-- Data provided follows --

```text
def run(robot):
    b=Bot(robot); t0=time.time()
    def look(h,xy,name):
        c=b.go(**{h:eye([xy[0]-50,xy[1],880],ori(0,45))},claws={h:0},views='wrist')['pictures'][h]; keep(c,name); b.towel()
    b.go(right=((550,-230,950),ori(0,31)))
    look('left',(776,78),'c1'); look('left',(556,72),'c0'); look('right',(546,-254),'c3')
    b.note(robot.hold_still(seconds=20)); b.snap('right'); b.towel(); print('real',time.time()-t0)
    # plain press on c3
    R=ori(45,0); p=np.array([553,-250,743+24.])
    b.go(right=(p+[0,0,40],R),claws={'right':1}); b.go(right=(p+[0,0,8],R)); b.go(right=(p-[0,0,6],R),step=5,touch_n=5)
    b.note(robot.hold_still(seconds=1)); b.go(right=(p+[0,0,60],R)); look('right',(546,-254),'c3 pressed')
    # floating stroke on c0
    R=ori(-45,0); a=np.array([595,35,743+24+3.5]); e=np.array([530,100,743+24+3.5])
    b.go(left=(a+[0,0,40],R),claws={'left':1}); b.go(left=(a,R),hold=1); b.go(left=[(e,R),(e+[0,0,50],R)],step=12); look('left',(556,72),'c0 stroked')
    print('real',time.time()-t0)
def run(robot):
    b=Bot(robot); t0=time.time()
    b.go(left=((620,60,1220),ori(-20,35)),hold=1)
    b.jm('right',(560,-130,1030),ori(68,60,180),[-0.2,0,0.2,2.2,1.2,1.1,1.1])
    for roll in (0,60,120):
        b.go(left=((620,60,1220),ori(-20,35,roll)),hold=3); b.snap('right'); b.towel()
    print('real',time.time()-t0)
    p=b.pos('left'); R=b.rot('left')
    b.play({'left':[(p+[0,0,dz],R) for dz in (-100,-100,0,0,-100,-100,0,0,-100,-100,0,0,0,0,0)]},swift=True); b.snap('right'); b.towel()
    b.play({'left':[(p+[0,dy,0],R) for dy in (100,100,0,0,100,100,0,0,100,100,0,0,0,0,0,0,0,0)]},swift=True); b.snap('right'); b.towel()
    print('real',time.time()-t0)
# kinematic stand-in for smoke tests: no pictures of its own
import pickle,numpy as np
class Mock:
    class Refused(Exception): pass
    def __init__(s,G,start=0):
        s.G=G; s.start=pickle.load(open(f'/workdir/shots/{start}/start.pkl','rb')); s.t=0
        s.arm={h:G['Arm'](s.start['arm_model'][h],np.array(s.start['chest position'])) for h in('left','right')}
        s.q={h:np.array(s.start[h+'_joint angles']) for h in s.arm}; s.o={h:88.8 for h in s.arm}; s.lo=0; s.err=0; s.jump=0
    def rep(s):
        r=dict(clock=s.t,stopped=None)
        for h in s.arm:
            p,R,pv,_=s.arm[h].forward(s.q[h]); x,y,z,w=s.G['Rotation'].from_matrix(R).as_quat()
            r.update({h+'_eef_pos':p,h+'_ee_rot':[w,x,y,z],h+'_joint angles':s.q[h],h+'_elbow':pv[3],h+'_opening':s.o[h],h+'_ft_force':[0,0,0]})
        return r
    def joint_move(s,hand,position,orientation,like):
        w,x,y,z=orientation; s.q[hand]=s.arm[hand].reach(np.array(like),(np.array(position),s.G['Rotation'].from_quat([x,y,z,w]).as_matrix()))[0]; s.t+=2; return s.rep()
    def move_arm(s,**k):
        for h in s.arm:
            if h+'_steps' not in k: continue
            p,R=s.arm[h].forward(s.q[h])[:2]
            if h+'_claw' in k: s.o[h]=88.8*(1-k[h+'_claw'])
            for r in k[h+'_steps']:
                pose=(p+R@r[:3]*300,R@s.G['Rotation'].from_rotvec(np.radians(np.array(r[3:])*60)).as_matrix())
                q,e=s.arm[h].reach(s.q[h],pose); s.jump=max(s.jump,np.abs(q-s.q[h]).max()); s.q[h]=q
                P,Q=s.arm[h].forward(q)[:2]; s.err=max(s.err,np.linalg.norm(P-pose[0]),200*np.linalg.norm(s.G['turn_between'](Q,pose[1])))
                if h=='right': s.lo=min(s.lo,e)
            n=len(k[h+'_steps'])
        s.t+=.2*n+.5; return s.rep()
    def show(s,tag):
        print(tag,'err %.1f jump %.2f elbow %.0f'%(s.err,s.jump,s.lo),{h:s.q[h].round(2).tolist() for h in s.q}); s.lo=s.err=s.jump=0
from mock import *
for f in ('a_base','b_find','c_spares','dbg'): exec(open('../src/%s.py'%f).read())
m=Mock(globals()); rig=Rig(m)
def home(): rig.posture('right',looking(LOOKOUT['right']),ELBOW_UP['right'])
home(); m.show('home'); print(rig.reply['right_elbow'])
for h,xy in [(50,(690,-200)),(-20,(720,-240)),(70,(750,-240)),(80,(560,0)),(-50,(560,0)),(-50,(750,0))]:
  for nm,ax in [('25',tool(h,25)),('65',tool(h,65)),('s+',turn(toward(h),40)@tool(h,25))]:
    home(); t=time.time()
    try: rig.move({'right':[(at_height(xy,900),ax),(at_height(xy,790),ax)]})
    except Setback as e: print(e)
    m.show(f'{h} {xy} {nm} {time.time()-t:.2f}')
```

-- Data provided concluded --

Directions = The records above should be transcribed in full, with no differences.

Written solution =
```text
def run(robot):
    b=Bot(robot); t0=time.time()
    def look(h,xy,name):
        c=b.go(**{h:eye([xy[0]-50,xy[1],880],ori(0,45))},claws={h:0},views='wrist')['pictures'][h]; keep(c,name); b.towel()
    b.go(right=((550,-230,950),ori(0,31)))
    look('left',(776,78),'c1'); look('left',(556,72),'c0'); look('right',(546,-254),'c3')
    b.note(robot.hold_still(seconds=20)); b.snap('right'); b.towel(); print('real',time.time()-t0)
    # plain press on c3
    R=ori(45,0); p=np.array([553,-250,743+24.])
    b.go(right=(p+[0,0,40],R),claws={'right':1}); b.go(right=(p+[0,0,8],R)); b.go(right=(p-[0,0,6],R),step=5,touch_n=5)
    b.note(robot.hold_still(seconds=1)); b.go(right=(p+[0,0,60],R)); look('right',(546,-254),'c3 pressed')
    # floating stroke on c0
    R=ori(-45,0); a=np.array([595,35,743+24+3.5]); e=np.array([530,100,743+24+3.5])
    b.go(left=(a+[0,0,40],R),claws={'left':1}); b.go(left=(a,R),hold=1); b.go(left=[(e,R),(e+[0,0,50],R)],step=12); look('left',(556,72),'c0 stroked')
    print('real',time.time()-t0)
def run(robot):
    b=Bot(robot); t0=time.time()
    b.go(left=((620,60,1220),ori(-20,35)),hold=1)
    b.jm('right',(560,-130,1030),ori(68,60,180),[-0.2,0,0.2,2.2,1.2,1.1,1.1])
    for roll in (0,60,120):
        b.go(left=((620,60,1220),ori(-20,35,roll)),hold=3); b.snap('right'); b.towel()
    print('real',time.time()-t0)
    p=b.pos('left'); R=b.rot('left')
    b.play({'left':[(p+[0,0,dz],R) for dz in (-100,-100,0,0,-100,-100,0,0,-100,-100,0,0,0,0,0)]},swift=True); b.snap('right'); b.towel()
    b.play({'left':[(p+[0,dy,0],R) for dy in (100,100,0,0,100,100,0,0,100,100,0,0,0,0,0,0,0,0)]},swift=True); b.snap('right'); b.towel()
    print('real',time.time()-t0)
# kinematic stand-in for smoke tests: no pictures of its own
import pickle,numpy as np
class Mock:
    class Refused(Exception): pass
    def __init__(s,G,start=0):
        s.G=G; s.start=pickle.load(open(f'/workdir/shots/{start}/start.pkl','rb')); s.t=0
        s.arm={h:G['Arm'](s.start['arm_model'][h],np.array(s.start['chest position'])) for h in('left','right')}
        s.q={h:np.array(s.start[h+'_joint angles']) for h in s.arm}; s.o={h:88.8 for h in s.arm}; s.lo=0; s.err=0; s.jump=0
    def rep(s):
        r=dict(clock=s.t,stopped=None)
        for h in s.arm:
            p,R,pv,_=s.arm[h].forward(s.q[h]); x,y,z,w=s.G['Rotation'].from_matrix(R).as_quat()
            r.update({h+'_eef_pos':p,h+'_ee_rot':[w,x,y,z],h+'_joint angles':s.q[h],h+'_elbow':pv[3],h+'_opening':s.o[h],h+'_ft_force':[0,0,0]})
        return r
    def joint_move(s,hand,position,orientation,like):
        w,x,y,z=orientation; s.q[hand]=s.arm[hand].reach(np.array(like),(np.array(position),s.G['Rotation'].from_quat([x,y,z,w]).as_matrix()))[0]; s.t+=2; return s.rep()
    def move_arm(s,**k):
        for h in s.arm:
            if h+'_steps' not in k: continue
            p,R=s.arm[h].forward(s.q[h])[:2]
            if h+'_claw' in k: s.o[h]=88.8*(1-k[h+'_claw'])
            for r in k[h+'_steps']:
                pose=(p+R@r[:3]*300,R@s.G['Rotation'].from_rotvec(np.radians(np.array(r[3:])*60)).as_matrix())
                q,e=s.arm[h].reach(s.q[h],pose); s.jump=max(s.jump,np.abs(q-s.q[h]).max()); s.q[h]=q
                P,Q=s.arm[h].forward(q)[:2]; s.err=max(s.err,np.linalg.norm(P-pose[0]),200*np.linalg.norm(s.G['turn_between'](Q,pose[1])))
                if h=='right': s.lo=min(s.lo,e)
            n=len(k[h+'_steps'])
        s.t+=.2*n+.5; return s.rep()
    def show(s,tag):
        print(tag,'err %.1f jump %.2f elbow %.0f'%(s.err,s.jump,s.lo),{h:s.q[h].round(2).tolist() for h in s.q}); s.lo=s.err=s.jump=0
from mock import *
for f in ('a_base','b_find','c_spares','dbg'): exec(open('../src/%s.py'%f).read())
m=Mock(globals()); rig=Rig(m)
def home(): rig.posture('right',looking(LOOKOUT['right']),ELBOW_UP['right'])
home(); m.show('home'); print(rig.reply['right_elbow'])
for h,xy in [(50,(690,-200)),(-20,(720,-240)),(70,(750,-240)),(80,(560,0)),(-50,(560,0)),(-50,(750,0))]:
  for nm,ax in [('25',tool(h,25)),('65',tool(h,65)),('s+',turn(toward(h),40)@tool(h,25))]:
    home(); t=time.time()
    try: rig.move({'right':[(at_height(xy,900),ax),(at_height(xy,790),ax)]})
    except Setback as e: print(e)
    m.show(f'{h} {xy} {nm} {time.time()-t:.2f}')
```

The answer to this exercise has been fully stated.